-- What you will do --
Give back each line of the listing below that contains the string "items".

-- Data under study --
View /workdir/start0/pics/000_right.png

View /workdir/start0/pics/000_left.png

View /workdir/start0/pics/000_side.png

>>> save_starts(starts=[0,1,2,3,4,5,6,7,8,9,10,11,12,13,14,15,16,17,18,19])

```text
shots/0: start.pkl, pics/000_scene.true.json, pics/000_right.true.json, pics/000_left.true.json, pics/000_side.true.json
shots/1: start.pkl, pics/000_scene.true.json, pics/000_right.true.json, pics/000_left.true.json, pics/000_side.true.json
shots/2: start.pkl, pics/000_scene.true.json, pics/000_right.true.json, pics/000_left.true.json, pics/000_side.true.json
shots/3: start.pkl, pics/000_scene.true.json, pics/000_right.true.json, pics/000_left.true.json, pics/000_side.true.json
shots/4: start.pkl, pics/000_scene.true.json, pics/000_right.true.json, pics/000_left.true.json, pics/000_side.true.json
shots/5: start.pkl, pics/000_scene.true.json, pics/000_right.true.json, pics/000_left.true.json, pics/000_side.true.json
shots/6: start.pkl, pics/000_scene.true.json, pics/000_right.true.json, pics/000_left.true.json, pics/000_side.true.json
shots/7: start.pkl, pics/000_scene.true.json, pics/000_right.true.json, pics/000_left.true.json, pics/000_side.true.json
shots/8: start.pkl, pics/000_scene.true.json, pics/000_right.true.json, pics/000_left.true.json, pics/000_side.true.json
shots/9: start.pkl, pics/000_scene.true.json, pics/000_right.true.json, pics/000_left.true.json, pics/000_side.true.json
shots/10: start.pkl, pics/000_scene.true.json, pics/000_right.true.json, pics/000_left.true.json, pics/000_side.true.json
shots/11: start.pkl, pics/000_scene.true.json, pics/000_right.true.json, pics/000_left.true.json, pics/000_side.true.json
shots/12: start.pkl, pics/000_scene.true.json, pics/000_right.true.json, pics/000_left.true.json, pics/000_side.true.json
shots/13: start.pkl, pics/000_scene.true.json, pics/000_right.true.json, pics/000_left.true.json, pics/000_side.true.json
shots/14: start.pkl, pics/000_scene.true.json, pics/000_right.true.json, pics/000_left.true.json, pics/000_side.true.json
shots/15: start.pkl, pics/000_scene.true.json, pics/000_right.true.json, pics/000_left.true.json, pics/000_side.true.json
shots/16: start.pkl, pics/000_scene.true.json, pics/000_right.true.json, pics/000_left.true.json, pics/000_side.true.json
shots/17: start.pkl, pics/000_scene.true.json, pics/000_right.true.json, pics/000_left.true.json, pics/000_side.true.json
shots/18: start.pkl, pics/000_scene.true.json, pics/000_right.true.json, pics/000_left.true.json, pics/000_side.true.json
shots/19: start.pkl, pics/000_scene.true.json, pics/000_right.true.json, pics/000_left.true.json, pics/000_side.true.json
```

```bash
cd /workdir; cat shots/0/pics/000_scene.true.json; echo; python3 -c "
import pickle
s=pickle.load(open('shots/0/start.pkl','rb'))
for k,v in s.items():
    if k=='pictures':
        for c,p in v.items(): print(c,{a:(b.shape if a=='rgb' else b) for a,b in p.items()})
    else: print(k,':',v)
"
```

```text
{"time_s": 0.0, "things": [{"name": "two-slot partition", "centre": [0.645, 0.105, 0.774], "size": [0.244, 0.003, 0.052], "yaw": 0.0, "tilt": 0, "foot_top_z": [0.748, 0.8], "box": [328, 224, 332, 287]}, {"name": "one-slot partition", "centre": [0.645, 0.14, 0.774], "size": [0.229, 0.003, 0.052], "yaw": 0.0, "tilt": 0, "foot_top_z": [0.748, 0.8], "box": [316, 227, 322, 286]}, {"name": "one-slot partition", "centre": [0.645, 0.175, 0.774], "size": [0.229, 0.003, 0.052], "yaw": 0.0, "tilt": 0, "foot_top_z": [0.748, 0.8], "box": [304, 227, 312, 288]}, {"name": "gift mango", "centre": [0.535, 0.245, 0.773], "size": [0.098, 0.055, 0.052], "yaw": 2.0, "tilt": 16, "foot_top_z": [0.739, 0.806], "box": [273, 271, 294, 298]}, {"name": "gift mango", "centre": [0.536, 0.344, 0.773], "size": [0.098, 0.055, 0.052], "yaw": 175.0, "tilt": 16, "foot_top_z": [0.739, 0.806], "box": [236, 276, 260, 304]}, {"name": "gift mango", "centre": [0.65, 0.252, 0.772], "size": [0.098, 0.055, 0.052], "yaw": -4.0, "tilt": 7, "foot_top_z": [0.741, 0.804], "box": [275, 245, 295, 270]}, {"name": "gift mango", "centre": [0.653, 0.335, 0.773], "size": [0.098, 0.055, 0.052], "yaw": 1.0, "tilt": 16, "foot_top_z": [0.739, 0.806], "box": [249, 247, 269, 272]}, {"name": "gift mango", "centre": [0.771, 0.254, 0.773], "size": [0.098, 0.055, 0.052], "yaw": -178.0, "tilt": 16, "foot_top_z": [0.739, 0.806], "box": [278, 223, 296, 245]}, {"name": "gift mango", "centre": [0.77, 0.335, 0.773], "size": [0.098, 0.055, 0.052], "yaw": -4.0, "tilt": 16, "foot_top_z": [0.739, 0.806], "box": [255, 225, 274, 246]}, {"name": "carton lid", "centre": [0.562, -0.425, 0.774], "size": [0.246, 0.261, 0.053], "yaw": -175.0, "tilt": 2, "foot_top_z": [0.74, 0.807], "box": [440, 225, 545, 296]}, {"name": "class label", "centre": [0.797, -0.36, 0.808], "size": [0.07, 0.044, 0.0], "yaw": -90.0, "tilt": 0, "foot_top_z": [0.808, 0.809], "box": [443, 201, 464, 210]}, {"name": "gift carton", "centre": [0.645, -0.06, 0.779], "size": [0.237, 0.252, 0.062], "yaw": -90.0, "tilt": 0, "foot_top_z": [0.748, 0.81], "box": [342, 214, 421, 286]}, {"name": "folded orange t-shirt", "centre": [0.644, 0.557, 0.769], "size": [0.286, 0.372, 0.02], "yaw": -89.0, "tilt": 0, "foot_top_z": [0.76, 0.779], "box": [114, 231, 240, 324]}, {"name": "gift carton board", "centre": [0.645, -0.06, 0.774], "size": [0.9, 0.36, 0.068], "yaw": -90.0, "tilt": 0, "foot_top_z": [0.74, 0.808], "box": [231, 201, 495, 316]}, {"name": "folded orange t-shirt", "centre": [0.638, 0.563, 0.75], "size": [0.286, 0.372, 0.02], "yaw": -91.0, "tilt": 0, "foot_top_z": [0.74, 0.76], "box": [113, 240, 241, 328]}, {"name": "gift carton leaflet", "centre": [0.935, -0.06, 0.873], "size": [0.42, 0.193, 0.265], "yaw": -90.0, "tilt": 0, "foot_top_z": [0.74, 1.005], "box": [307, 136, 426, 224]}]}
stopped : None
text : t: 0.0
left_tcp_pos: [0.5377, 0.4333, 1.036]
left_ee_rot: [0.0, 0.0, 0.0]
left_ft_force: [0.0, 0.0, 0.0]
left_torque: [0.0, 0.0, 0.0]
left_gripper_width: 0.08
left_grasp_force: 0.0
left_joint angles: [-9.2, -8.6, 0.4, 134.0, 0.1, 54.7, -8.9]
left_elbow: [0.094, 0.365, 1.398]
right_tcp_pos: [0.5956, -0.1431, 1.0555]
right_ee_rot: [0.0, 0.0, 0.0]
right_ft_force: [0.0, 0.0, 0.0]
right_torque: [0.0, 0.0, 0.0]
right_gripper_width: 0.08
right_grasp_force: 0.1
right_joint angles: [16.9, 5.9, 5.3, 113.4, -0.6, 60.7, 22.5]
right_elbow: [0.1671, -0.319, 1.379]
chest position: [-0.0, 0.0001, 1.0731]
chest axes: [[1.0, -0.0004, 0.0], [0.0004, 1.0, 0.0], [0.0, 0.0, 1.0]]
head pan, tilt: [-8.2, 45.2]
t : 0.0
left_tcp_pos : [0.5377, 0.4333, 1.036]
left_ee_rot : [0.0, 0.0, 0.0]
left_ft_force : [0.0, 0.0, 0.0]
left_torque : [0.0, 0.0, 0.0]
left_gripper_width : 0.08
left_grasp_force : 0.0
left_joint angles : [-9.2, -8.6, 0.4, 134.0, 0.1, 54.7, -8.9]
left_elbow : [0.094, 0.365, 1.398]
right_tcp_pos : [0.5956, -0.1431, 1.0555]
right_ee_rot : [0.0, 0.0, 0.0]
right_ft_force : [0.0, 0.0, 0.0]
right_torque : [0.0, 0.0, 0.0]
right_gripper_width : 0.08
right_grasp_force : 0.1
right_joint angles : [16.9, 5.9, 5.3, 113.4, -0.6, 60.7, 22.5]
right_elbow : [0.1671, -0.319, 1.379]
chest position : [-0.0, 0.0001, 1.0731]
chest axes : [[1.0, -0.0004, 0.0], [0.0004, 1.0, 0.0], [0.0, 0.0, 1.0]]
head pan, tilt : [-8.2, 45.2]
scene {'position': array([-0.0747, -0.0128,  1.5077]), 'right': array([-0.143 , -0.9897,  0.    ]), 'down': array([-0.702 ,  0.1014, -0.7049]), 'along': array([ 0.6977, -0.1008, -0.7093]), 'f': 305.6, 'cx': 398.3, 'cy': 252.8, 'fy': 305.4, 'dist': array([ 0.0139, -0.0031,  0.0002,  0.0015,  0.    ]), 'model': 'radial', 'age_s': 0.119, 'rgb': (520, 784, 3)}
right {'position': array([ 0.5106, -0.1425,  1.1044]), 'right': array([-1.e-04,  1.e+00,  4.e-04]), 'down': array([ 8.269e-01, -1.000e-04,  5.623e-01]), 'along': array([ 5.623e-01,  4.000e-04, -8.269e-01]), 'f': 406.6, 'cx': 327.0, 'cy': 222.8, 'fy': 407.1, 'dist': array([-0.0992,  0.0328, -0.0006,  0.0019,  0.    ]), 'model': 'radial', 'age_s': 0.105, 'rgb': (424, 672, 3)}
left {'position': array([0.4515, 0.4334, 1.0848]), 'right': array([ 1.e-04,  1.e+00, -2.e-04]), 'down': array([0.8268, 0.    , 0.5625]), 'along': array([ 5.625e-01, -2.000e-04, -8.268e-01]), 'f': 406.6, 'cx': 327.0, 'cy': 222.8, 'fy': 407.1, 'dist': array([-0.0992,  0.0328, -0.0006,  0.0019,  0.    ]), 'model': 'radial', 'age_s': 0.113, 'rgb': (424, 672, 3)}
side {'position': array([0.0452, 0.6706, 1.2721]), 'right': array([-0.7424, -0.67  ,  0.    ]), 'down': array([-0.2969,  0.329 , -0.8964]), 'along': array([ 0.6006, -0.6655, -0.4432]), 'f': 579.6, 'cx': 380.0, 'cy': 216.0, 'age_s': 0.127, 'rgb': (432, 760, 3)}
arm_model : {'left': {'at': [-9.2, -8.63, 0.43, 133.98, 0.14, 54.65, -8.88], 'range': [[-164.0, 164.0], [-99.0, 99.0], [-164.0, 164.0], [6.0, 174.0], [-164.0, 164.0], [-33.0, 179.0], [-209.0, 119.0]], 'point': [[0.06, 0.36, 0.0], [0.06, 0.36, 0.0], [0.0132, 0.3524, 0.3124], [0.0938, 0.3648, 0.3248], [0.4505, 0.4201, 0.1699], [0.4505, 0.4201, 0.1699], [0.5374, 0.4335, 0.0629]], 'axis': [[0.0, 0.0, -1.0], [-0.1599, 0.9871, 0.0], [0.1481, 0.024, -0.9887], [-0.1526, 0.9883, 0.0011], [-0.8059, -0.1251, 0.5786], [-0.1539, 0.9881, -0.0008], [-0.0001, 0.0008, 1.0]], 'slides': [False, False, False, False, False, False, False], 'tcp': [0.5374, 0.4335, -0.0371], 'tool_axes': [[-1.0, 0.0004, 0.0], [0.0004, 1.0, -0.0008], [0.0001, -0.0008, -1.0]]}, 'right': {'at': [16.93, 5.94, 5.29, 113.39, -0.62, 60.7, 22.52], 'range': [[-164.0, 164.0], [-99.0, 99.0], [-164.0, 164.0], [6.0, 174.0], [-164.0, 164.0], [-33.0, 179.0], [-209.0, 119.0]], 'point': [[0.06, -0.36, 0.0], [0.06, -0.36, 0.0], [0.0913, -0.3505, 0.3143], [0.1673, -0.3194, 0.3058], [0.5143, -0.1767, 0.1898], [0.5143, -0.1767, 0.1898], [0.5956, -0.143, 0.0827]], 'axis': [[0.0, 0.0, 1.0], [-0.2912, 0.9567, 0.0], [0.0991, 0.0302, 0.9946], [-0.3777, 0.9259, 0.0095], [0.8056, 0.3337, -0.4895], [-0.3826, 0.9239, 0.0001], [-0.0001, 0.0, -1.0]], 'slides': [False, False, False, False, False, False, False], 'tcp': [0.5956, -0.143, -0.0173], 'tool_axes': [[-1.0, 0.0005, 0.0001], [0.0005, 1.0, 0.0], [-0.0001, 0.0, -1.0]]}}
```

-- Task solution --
for k,v in s.items():
        for c,p in v.items(): print(c,{a:(b.shape if a=='rgb' else b) for a,b in p.items()})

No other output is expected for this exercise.